The 11 competitive hits were characterized in more detail; the most potent had a Ki of 0.32 mM and the most ligand efficient had LE = 0.43 kcal/mol-atom. In collaboration with Vicki Nienaber and colleagues at Zenobia, all 11 of these were taken into crystallography experiments. This proved challenging: unliganded PDE4A10 crystals suitable for fragment soaking could not be grown, necessitating more labor-intensive co-crystallography. Unfortunately, although some crystals were obtained, they did not diffract at high enough resolution to unambiguously fit the electron density of the fragments, though there was evidence for binding in the active site. The researchers were able to crystallize PDE4A10 with pentoxifylline, a known phosphodiesterase inhibitor. Since many of the fragments have structural features reminiscent of other phosphodiesterase inhibitors, this suggests starting points for modeling.

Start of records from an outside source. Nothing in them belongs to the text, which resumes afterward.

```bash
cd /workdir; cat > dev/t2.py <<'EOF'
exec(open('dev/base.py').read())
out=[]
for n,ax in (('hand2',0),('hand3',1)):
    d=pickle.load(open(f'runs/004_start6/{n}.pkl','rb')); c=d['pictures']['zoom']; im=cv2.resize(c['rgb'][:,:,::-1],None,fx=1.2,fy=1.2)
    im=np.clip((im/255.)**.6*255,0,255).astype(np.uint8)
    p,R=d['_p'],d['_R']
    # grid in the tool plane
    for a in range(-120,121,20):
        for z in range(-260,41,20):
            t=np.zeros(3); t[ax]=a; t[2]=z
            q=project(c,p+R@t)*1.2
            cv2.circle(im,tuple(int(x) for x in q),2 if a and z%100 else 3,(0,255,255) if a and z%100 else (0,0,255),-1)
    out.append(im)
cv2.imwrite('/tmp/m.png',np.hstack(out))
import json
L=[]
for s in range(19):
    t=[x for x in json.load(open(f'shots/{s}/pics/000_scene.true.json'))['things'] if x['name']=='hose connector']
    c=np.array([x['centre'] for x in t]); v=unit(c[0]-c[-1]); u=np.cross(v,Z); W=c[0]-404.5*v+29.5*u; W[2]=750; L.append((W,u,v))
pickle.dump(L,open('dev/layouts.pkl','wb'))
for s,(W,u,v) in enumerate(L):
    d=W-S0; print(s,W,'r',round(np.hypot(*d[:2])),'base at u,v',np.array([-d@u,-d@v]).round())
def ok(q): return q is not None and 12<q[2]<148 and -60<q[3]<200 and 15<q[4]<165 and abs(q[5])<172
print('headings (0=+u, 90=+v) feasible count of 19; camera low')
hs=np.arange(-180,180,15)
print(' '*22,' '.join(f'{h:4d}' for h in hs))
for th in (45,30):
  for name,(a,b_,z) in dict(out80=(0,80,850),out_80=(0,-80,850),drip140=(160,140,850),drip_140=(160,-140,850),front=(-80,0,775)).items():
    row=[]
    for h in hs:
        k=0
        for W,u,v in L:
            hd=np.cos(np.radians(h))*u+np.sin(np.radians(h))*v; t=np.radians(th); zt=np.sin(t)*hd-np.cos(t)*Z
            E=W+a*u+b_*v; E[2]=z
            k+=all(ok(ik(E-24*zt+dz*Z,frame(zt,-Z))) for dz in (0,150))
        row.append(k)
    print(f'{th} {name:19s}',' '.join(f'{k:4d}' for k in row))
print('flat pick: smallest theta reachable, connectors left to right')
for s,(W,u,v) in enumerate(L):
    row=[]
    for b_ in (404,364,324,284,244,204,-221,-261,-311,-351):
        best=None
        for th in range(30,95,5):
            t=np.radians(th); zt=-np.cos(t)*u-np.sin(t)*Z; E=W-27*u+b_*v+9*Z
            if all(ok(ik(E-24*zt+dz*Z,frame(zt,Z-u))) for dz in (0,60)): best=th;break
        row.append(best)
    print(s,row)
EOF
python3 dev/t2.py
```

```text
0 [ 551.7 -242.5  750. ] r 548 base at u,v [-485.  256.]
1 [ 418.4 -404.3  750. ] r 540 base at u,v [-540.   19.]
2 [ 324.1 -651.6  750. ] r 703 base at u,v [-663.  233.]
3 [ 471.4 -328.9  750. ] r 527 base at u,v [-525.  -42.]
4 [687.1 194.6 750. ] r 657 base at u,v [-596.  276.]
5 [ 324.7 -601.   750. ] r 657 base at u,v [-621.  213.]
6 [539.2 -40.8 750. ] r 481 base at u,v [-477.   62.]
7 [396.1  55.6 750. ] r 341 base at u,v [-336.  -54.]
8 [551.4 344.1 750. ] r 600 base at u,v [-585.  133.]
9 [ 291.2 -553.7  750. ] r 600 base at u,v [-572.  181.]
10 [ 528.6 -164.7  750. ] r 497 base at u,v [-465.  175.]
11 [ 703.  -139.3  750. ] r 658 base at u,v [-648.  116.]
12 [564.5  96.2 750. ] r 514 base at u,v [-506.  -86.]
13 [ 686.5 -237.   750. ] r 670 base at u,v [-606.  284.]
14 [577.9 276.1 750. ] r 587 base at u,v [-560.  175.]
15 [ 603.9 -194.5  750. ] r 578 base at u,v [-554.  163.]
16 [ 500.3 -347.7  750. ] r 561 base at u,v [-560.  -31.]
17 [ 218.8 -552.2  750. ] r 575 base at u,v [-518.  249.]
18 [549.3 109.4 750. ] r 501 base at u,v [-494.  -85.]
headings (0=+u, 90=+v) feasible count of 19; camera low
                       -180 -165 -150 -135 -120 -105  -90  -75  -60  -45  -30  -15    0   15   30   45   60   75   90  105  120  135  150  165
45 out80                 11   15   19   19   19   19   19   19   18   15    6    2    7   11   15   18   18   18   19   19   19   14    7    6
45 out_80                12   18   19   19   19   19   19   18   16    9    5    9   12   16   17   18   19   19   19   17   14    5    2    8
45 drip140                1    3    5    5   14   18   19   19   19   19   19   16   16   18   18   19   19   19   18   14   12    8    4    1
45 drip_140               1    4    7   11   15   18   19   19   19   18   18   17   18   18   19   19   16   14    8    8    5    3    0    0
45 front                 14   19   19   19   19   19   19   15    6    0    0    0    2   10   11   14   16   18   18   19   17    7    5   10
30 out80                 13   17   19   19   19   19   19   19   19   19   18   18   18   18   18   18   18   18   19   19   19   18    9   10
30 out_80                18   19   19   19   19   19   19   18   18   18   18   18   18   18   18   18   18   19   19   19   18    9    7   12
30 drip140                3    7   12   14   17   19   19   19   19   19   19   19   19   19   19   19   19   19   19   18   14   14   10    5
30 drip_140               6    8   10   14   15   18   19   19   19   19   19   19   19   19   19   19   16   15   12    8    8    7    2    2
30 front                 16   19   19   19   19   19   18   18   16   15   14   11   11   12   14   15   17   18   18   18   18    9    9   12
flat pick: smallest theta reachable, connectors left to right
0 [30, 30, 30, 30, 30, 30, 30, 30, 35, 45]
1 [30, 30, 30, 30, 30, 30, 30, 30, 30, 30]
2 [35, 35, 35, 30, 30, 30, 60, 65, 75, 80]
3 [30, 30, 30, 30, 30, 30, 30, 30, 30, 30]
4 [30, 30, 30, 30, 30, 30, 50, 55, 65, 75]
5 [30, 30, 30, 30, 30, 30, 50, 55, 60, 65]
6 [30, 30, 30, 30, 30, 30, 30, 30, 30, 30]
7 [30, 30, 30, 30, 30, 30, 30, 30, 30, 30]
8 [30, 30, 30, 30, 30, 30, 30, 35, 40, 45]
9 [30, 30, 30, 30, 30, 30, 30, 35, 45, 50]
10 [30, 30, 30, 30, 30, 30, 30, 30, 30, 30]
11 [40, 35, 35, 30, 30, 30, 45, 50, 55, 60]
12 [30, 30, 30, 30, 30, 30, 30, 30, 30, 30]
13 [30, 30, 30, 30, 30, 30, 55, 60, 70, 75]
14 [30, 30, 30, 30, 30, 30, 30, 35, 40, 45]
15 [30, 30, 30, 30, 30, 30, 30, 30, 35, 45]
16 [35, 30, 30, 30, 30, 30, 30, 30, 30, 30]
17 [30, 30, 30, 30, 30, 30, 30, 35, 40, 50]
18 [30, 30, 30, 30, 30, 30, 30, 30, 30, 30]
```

As described in this paper, enthalpy arrays could be used as a primary screen for fragment hits with defined modes of action before follow-up by slower methods. Although in this particular case crystallography was not successful determining co-crystal structures of the novel fragments, in a recent talk Michael described a related system which did yield good crystal structures. I look forward to seeing additional applications of this approach.

04 January 2012

19F NMR...Just Like 1H NMR

Fluorine is a powerful nucleus for NMR: it has almost the same sensitivity as 1H and is 100% abundant. 19F NMR based screening is relatively new in the pharmaceutical industry. One of the biggest proponents of this approach has been Claudio Dalvit. In 2009, Dalvit and colleagues (J. Am. Chem. Soc. (2009) 131:12949) proposed the LEF (Local Environment of Fluorine) approach which allows for efficient screening of even weak binding fragments containing fluorine and the discovery of fluorophilic protein environments on the target. Despite the obvious advantages of 19F, it still has not been taken up widely in the industry. A new paper in J. Med. Chem. from Amgen may change that.

In this paper, they demonstrate multiple practical applications of 19F in FBDD, essentially demonstrating congruence for 19F-based methods with 1H-based methods. This is a particularly important as most people are conversant with how to understand and utilize 1H-based data; there is no "re-learning" necessary to adopt 19F based data. One potential obstacle to adoption is the argument that the 19F fragments would not be "fragment-y" or would be unlike other libraries and thus have little cross-fertilization. As shown in the table below, their 19F Fragment library is based on typical Ro3 rules with similar size and diversity.

As can be seen here, this library is relatively diverse. The authors argue that ~30% of "Fragment Space" is covered by this library. But, due to congruency with 1H molecules, this is more than sufficient to give adequate screening hits.The paper demonstrates the utility of this approach on BACE (one of everybody's favorite targets). In less than 24 hours they were able to screen the entire library and identified five compounds (out of 6 hits) for follow-up. They introduce a method for Kd determination by NMR which cannot be done by 1H-based methods, differential Chemical Shift Perturbation: which utilizes changes in the 19F chemical shifts to determine the Kd. In cases where chemical shifts are not observed, the authors state you can use differences in line broadening as the measurement. This is an interesting and novel approach to Kd determination and they validated this approach by using SPR in parallel. The authors also demonstrate that the Holy Grail of FBDD (simultaneous binding fragments) can be identified and oriented based upon 19F-19F iLOE, exactly analogous to 1H-1H NOEs.

This is an excellent paper, that I hope sparks more people to investigate the utility of 19F-based screening and post-screening confirmation.